Com a recente filiação do governador de Goiás, Ronaldo Caiado, o PSD agora conta com três potenciais pré-candidatos à Presidência: Caiado, Leite e o governador do Paraná, Ratinho Junior. Os três participaram juntos de um evento de filiação na noite anterior à entrevista.
Leite defendeu que o objetivo final é apresentar uma candidatura que represente uma “direita reformista e democrática, de pensamento liberal e respeitosa da imensidão cultural e regional do país”. Segundo ele, esse método de construção coletiva permitirá que o candidato escolhido chegue mais fortalecido à disputa nacional.
Sobre a expansão do partido, o governador destacou o fortalecimento nacional do PSD, mencionando as adesões recentes dos governadores Fábio Mitidiere (Sergipe) e Raquel Lyra (Pernambuco). “O PSD tem posições importantes no Nordeste. Além de governadores, também de parlamentares e, naturalmente, vai dialogar com outros partidos, com outras forças”, afirmou.

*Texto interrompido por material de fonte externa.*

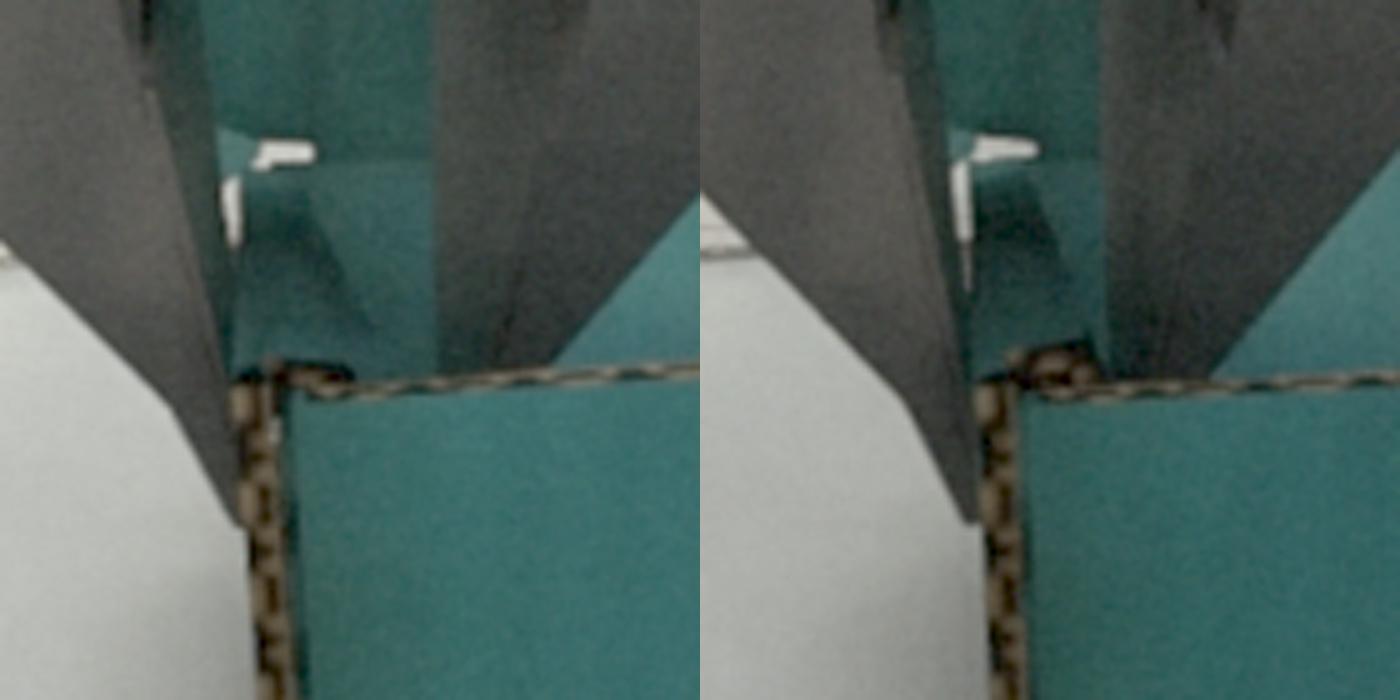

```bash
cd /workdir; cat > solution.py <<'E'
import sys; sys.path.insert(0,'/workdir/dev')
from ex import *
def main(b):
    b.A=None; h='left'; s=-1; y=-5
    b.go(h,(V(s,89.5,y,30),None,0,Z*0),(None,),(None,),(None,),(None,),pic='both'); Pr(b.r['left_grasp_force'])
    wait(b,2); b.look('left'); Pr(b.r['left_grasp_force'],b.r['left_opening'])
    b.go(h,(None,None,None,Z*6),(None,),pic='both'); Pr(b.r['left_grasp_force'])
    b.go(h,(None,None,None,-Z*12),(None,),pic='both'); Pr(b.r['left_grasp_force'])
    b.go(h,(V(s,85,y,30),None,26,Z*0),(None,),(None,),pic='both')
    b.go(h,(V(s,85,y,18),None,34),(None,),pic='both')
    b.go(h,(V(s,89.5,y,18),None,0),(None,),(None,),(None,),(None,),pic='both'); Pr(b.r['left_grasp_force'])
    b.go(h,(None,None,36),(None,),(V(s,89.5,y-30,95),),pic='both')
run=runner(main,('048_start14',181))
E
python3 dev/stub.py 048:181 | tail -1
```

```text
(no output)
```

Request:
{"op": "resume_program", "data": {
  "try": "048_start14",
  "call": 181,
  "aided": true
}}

Questionado sobre o governador de São Paulo, Tarcísio de Freitas (Republicanos), Leite demonstrou respeito à sua trajetória, mas lembrou que o próprio Tarcísio tem sinalizado interesse na reeleição ao governo paulista. “Se visualiza aí o prenúncio de que o caminho que ele terá. Ele mesmo diz, vai buscar a reeleição como governador em São Paulo, que é um caminho legítimo e até compreensível”, comentou.
O governador gaúcho finalizou defendendo a necessidade de o país construir novas opções políticas que transitem do centro para a direita, capazes de reunir diferentes visões em torno de um projeto comum. “O importante é conseguir se reunir em torno de uma pauta, de um programa, de uma visão de futuro para o Brasil”, concluiu.